Abstract
OBJECTIVE: To evaluate how availability of pediatric-capable hospitals has changed over 2 decades.
METHODS: We studied US acute care hospitals from 2003 to 2022 using the Healthcare Cost and Utilization Project Kids' Inpatient Database. We determined the annual proportion of hospitals by pediatric capability level from 1 to 4, defined by which of 24 services were provided (level 1: broadest range; level 4: minimal services). We used Poisson models adjusting for hospital characteristics to evaluate changes from 2003 to 2022. We also measured changes in provision of each specific service.
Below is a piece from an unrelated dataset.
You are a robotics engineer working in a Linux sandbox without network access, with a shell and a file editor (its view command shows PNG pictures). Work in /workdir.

RESULTS: We analyzed a mean 3927 hospitals per year, which in 2022 were 67.3% nonprofit, 39.7% urban teaching, 47.0% small, and 37.4% in the South. The number of high-capability hospitals decreased over time. Adjusting for hospital characteristics, level 1 hospitals decreased 38% (95% CI, 27-48), level 2 hospitals decreased 54% (95% CI, 47-60), level 3 hospitals decreased 48% (95% CI, 43-53), and level 4 hospitals increased 137% (95% CI, 119-156). For 17/24 (71%) capabilities, fewer hospitals were capable in 2022 than 2003. The steepest declines of hospital-level specific services were for moderate-intensity services including appendectomy (-50.5%), pneumonia hospitalization (-42.3%), and asthma hospitalization (-41.1%). The smallest changes were for extracorporeal membrane oxygenation (+0.8%), organ transplant (0.0%), and Fontan surgery (-0.1%).
CONCLUSIONS: Low-capability hospitals more than doubled over 2 decades, corresponding to substantial losses in hospitals at all higher levels of pediatric capability. This would be expected to limit child access to care across a range of conditions and complexity.